Amisty, drizzly November morning greeted Ann Davison as she steered Felicity Ann up the Hudson River in New York to tie up at Pier 75.
This was the end of the challenge the 40-year-old had set herself - to sail, alone from England, across the Atlantic Ocean and then to New York. The voyage took 18 months, but along the way, Davison became the first woman to sail across the Atlantic solo. Although she'd made history, this was not her main motivation.

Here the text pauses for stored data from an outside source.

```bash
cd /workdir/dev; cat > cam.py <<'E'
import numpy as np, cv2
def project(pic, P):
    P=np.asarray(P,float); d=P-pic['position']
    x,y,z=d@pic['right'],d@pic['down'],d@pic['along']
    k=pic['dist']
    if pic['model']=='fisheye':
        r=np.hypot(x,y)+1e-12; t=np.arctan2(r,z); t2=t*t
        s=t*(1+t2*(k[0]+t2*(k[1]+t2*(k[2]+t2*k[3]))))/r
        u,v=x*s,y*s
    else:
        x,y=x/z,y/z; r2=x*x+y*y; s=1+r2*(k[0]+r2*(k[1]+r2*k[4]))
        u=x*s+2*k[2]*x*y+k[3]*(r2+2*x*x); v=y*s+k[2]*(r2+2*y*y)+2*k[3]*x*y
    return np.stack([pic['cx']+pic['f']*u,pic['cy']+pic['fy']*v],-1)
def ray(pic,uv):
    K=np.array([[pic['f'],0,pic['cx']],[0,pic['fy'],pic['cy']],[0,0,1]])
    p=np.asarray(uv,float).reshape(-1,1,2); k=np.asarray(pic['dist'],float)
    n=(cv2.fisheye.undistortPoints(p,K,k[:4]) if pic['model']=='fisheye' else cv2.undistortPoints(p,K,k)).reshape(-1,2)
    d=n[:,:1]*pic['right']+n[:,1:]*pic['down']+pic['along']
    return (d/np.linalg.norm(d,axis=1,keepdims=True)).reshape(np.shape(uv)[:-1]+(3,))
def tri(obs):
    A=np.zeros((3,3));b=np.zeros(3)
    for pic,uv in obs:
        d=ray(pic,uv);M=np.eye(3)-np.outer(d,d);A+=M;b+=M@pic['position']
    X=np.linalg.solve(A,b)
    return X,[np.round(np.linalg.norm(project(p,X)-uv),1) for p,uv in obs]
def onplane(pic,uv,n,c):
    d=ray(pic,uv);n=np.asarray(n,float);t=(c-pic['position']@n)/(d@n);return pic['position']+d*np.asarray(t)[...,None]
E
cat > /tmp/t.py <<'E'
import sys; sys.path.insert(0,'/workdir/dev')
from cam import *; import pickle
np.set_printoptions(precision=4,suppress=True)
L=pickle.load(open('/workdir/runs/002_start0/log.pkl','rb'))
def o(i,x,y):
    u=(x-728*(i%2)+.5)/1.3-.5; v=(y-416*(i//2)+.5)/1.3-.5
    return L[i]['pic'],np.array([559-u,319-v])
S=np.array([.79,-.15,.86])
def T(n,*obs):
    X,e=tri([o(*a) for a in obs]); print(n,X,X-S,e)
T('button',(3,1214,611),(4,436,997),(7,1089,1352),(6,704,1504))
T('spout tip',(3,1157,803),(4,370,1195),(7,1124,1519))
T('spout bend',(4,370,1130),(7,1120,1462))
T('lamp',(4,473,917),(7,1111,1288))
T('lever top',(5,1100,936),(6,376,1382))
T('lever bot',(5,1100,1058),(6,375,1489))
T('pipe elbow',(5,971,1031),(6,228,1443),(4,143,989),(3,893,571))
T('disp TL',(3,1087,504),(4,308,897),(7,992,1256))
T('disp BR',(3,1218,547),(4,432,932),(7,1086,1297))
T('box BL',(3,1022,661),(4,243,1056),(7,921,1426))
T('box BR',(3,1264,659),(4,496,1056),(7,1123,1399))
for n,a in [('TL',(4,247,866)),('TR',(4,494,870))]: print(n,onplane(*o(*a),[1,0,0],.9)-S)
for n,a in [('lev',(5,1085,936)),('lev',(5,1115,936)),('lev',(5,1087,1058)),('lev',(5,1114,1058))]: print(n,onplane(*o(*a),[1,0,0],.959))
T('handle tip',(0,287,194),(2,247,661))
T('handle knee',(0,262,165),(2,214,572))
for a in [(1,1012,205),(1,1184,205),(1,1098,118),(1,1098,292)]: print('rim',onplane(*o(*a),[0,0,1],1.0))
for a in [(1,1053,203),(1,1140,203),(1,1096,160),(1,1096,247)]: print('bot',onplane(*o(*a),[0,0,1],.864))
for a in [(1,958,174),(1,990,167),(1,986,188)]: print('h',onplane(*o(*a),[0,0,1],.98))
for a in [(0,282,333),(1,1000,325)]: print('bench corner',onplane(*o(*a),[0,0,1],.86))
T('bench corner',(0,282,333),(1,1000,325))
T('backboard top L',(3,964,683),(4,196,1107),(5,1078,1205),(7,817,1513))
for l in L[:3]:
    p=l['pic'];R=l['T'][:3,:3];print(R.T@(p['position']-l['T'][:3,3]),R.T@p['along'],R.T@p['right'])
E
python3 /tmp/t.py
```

Three years earlier Ann Davison had lost everything: her husband, Frank, their 70ft converted fishing ketch Reliance and the dream of a new life living in the Caribbean. The couple had left the UK from Fleetwood bound for Cuba in May 1949 but were battered by heavy weather almost from the start; neither had the seamanship skills to sail safely through the conditions. Reliance was also not finished, as the boat had been threatened with repossession. Nineteen days later, with no working engine and the "sails blown out", Reliance was wrecked off Portland Bill. Both of them made it into a liferaft but it was swept out to sea by the race. Frank was killed, but Ann made it to shore, climbing the cliffs "to start life again, alone."
Fear of the sea
As she admitted, fear of the sea and her need to overcome it was vital if she was "to find a key to living".
"If I could navigate a ship across the ocean on my own, it might be that I would be well on the way to learning how to live," noted Davison in the book of her transatlantic voyage, My Ship is So Small.